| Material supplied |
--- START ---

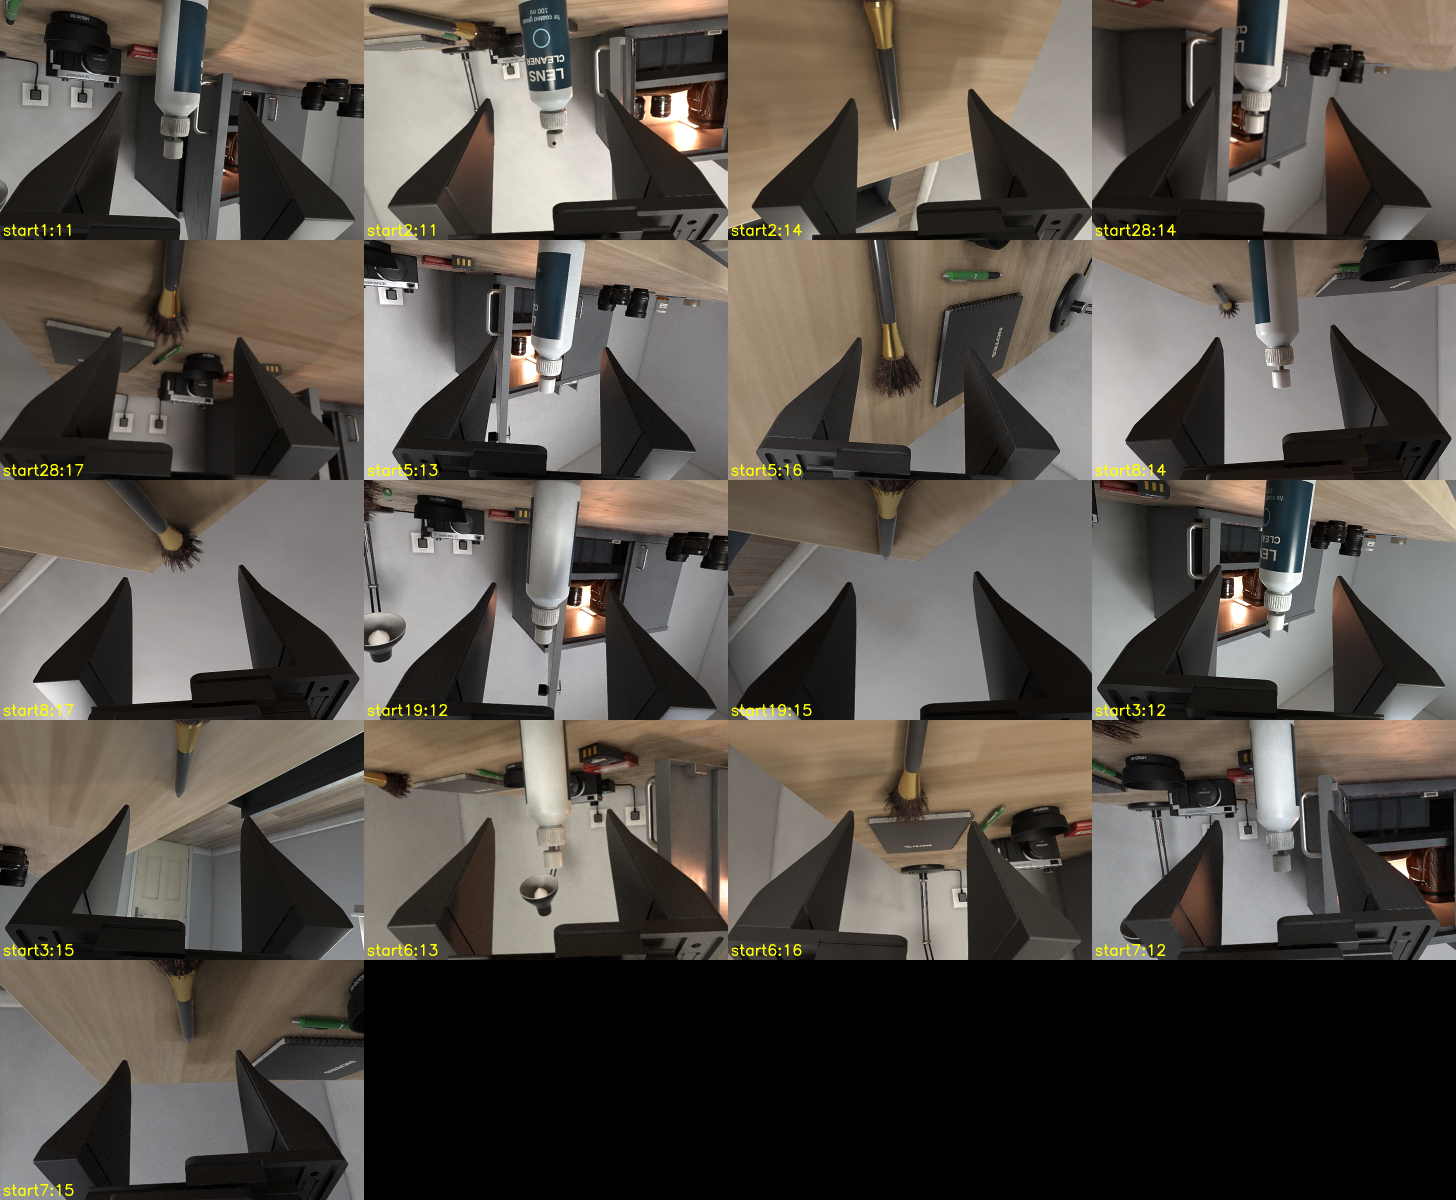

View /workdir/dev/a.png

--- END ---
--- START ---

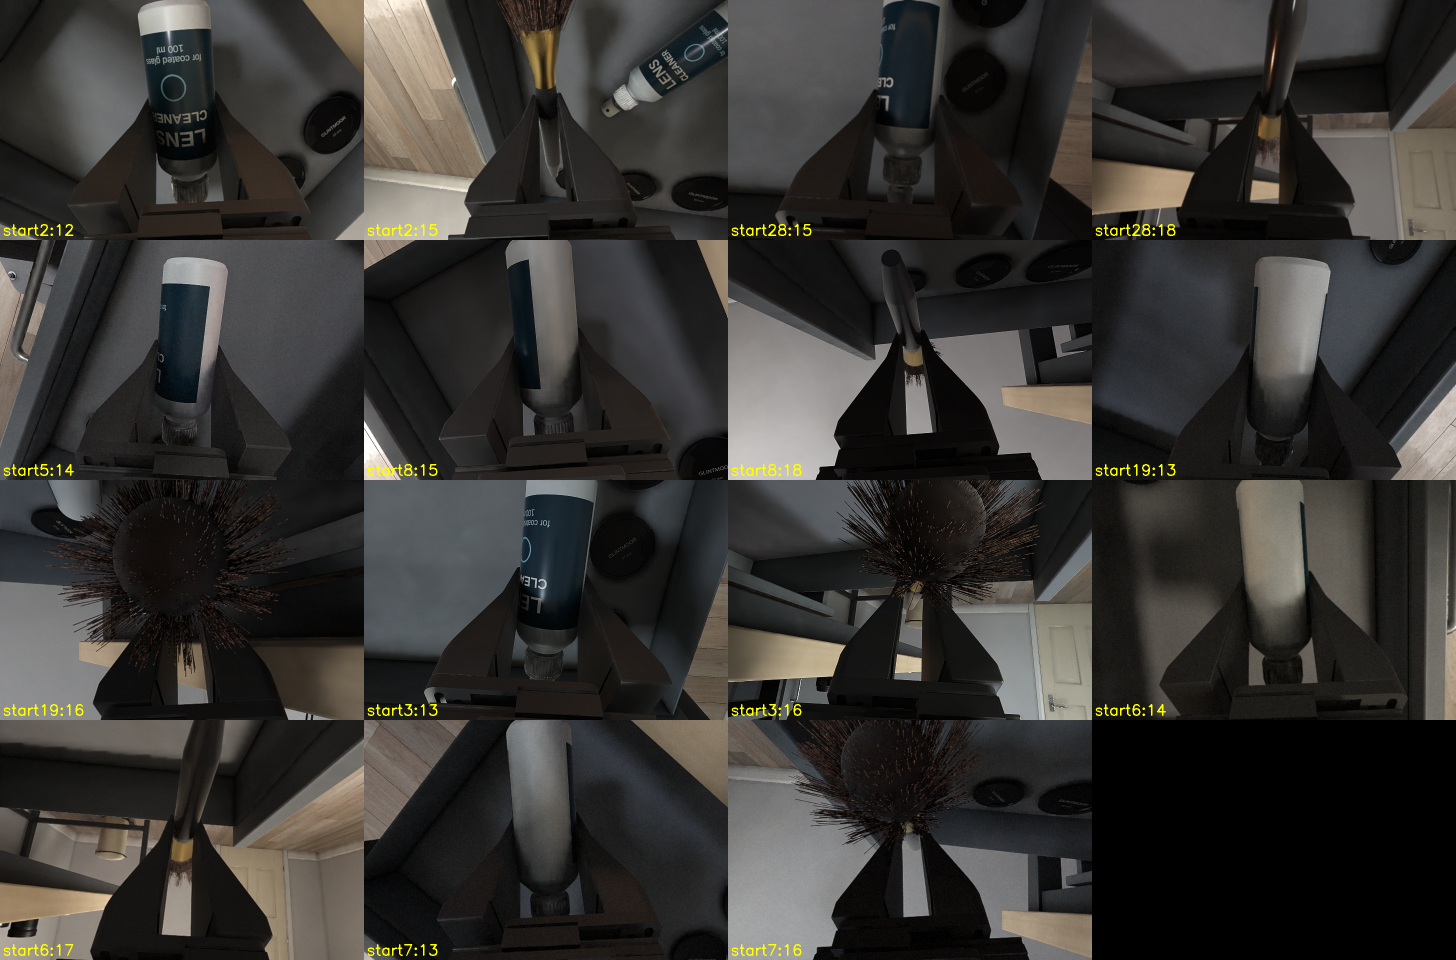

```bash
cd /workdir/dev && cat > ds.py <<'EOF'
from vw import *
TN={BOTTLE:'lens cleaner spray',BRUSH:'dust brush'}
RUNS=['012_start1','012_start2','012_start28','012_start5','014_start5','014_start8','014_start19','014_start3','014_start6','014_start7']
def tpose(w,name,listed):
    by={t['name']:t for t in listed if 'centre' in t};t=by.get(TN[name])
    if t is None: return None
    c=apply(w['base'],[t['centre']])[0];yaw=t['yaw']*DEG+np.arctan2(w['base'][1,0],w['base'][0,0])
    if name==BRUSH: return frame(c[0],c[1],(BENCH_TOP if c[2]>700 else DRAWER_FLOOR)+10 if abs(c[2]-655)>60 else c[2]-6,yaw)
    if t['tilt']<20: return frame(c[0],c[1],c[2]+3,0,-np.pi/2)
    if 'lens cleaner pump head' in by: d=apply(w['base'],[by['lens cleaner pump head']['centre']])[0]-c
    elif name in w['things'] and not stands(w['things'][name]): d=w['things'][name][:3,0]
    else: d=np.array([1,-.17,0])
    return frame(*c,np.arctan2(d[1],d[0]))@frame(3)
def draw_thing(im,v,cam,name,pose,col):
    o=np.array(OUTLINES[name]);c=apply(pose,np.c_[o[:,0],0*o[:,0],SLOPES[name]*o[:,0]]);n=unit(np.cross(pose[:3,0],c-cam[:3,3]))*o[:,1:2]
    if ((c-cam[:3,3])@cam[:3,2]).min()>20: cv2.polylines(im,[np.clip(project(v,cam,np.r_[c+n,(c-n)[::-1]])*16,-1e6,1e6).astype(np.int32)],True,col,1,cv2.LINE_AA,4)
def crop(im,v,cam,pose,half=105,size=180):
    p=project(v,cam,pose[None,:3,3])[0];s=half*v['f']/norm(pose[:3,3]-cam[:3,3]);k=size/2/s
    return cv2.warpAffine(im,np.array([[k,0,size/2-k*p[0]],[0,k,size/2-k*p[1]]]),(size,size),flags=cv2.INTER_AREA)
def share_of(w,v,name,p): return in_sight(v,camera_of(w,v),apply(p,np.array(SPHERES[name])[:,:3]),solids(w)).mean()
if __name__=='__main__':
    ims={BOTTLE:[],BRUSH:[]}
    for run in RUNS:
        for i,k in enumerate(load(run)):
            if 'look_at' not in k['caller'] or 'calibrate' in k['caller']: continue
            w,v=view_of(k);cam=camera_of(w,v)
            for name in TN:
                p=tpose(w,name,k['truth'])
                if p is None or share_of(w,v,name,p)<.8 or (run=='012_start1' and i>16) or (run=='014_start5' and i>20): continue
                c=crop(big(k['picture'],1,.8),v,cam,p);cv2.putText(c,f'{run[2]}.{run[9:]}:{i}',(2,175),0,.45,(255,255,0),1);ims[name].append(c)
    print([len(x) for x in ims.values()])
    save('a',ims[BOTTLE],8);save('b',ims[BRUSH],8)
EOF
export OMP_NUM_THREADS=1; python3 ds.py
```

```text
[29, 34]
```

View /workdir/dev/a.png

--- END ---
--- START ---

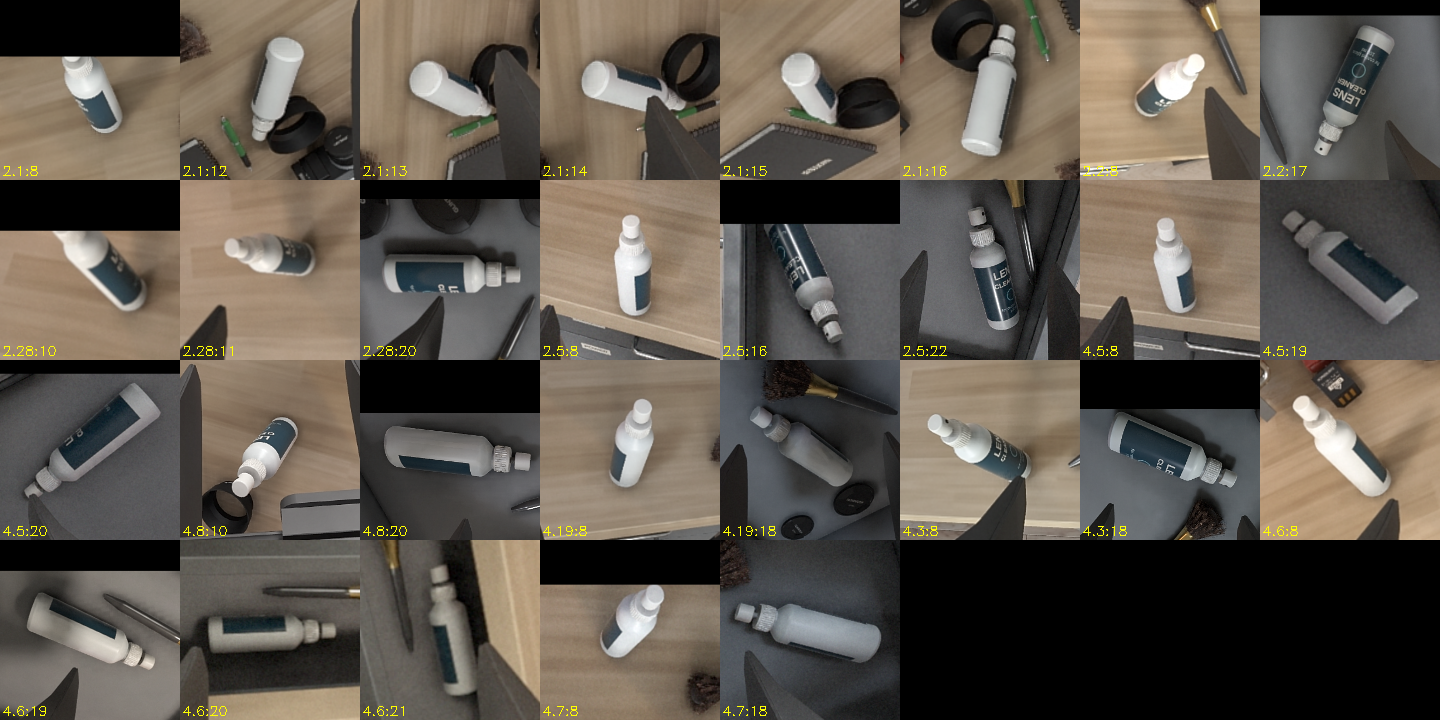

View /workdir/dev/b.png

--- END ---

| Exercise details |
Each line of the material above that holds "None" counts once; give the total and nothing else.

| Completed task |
3